O&M providers cannot provide more than six hours of training on any given day, even if multiple consumers are served in that day. Lessons are approximately two hours long. Without prior authorization from a counselor, an individual consumer must not receive more than four hours or less than two hours of O&M instruction on any given day.
Consistent and frequent scheduling is recommended to maximize consumer learning. Daily O&M training is considered best practice. For VR consumers, one two-hour lesson a week is the minimum training allowable.
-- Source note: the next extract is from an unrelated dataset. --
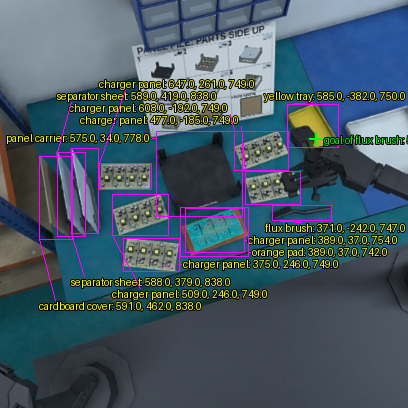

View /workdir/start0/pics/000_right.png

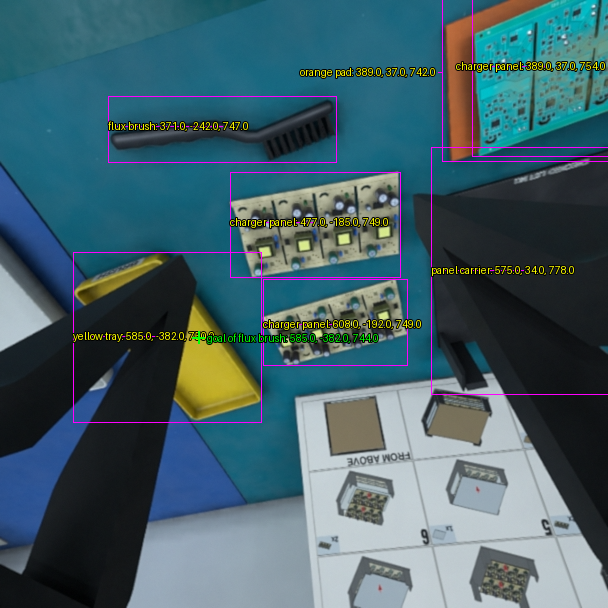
For IL consumers, the IL worker authorizes two to three hours for the initial assessment. If training is recommended, the IL worker allows no more than five hours of training per month. If additional training time is needed (because of safety-related concerns, secondary disability, or a specific consumer request), the O&M provider sends a written request to the IL worker, including the number of additional hours requested and the reason more hours are needed. Requests for additional training are made as part of the initial assessment, when possible.
Transporting consumers does not count toward training time. O&M providers are not reimbursed for time spent in the car, even when a consumer is present.
The O&M provider must notify the consumer's counselor or case manager within 24 hours about all:
- no-shows, cancellations, or rescheduled appointments;
- issues, concerns, or circumstances that might impact or delay planned services; and
- issues that might delay the completion of services.
O&M providers must get written approval from the counselor or case manager before deviating from any of these standards during training (even when based on an individual consumer's needs).
If Services Are Interrupted
If training cannot be completed as planned or if services are postponed indefinitely because of unexpected circumstances, the O&M service provider must notify the consumer's counselor or case manager within 24 hours.